秦青將手中的仙劍握得更緊,可仙劍靈敏,往前多走一步,劍身便響得更加厲害。
劍鳴,是因爲有煞氣,這個山中不那麼簡單。秦青行得謹慎,仔細觀察着周圍環境的變化。不一會兒便來到了一處空地上。空地中央生長着一棵遮天蔽日的老榕樹。無數氣根從枝幹上鋪天席地地垂下,扎入土中,與樹幹糾纏往復,不死不休。
秦青站在樹前向上看去,只覺得此刻的自己無比渺小。她正打算繞過榕樹時,腰間的仙劍突然發出一聲犀利鳴叫,竟脫離了秦青直直向榕樹飛去,當劍身沒入榕樹樹幹時,一股殷紅的血源源流了出來。
彷彿瞬間變了天日,老榕樹深處發出如雷鳴般的吼聲,枝幹彷彿活了一般,竟前仆後繼地向秦青捲來。
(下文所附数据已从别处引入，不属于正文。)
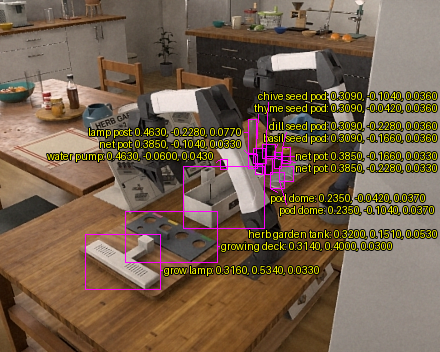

秦青急急將仙劍招回,勉力砍斷了近前的枝條與氣根,碗口粗的斷面上均噴出帶着腥味的血水。
秦青一下便明白過來,面前的恐怕是一棵千年樹妖,以吸食人血爲生,之前失蹤在大明山的那些人恐怕便是死在它手。
榕樹顯然已被秦青激怒,向着她更加猛烈地襲來,秦青一個不留神腳下被跘了一下,身體瞬間被一條氣根捲起,重重地拍在了樹幹之上。